In order to compare the features derived from retinal data with those derived from the simulation, they must be brought to the same neural tissue. Clearly it would be advantages to make this comparison as early as possible in the sequential stages of “computational transforms” of the retinal information. If the simulation is constructed in the parietal region of the brain, then one would expect that the number of neural fiber leaving the parietal cortex and returning to the visual cortex would at least equal those coming there, via the LGN, from the eyes. In fact they are somewhat more numerous. They are called “retrograde fibers” and no plausible reason for their existence has been suggested. Some of the comparison may be made even earlier in the LGN, which is usually considered to be mainly a “relay station” between the eyes and visual cortex. (Both areas have large projections into the parietal cortex, so it can easily “know” when, where and what difference has been detected.) The quantity of retrograde fibers from the visual striate cortex to the LGN slightly outnumbers the number of fibers coming there from the eyes.

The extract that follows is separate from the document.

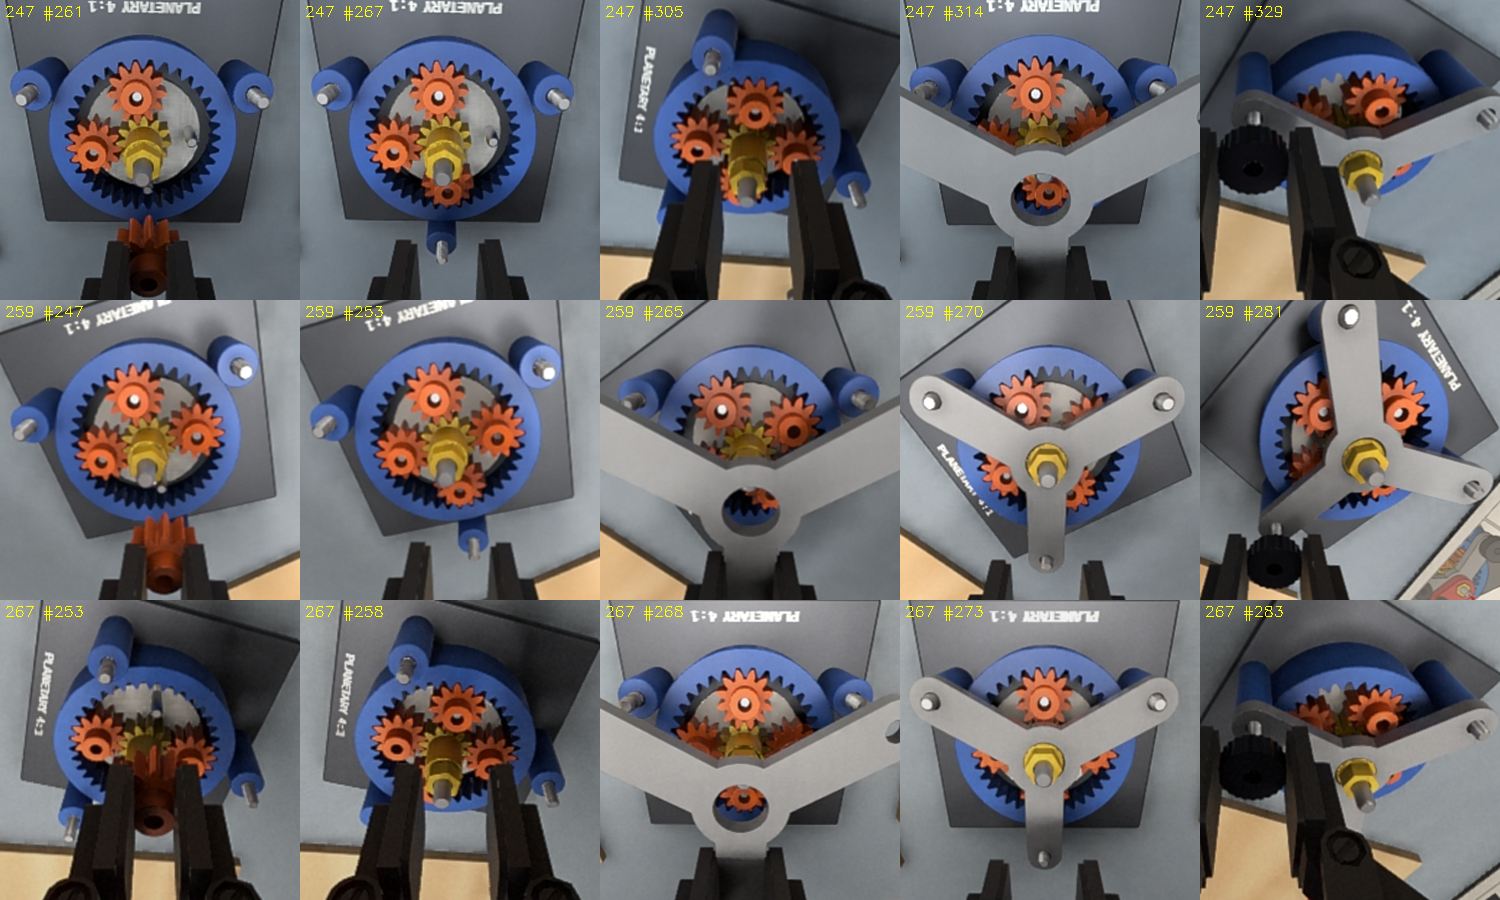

About this second set of retrograde fibers, DeValois4 states: “It is by no means obvious what function is subserved by this feedback.” (from V1 to LGN) About the retrograde set from the parietal to V1, they state: “Even less is understood (if that is possible) about these feedback connections...” They also note that both sets are “strictly retinotopic,” which is the neuro-physiologist’s way to compactly state that each small part of the visual field is mapped in one-to-one correspondence with neural tissue. That is, the retrograde fibers return to the same small area of processing cells that the prograde fibers enter and these cells are concerned with only a small part of the image on the retina. This approximately equal number of retinotopic retrograde fibers entering the visual cortex, is not only explained by the theory I am suggesting; they are required for the simulation to rapidly correct for unpredictable external events!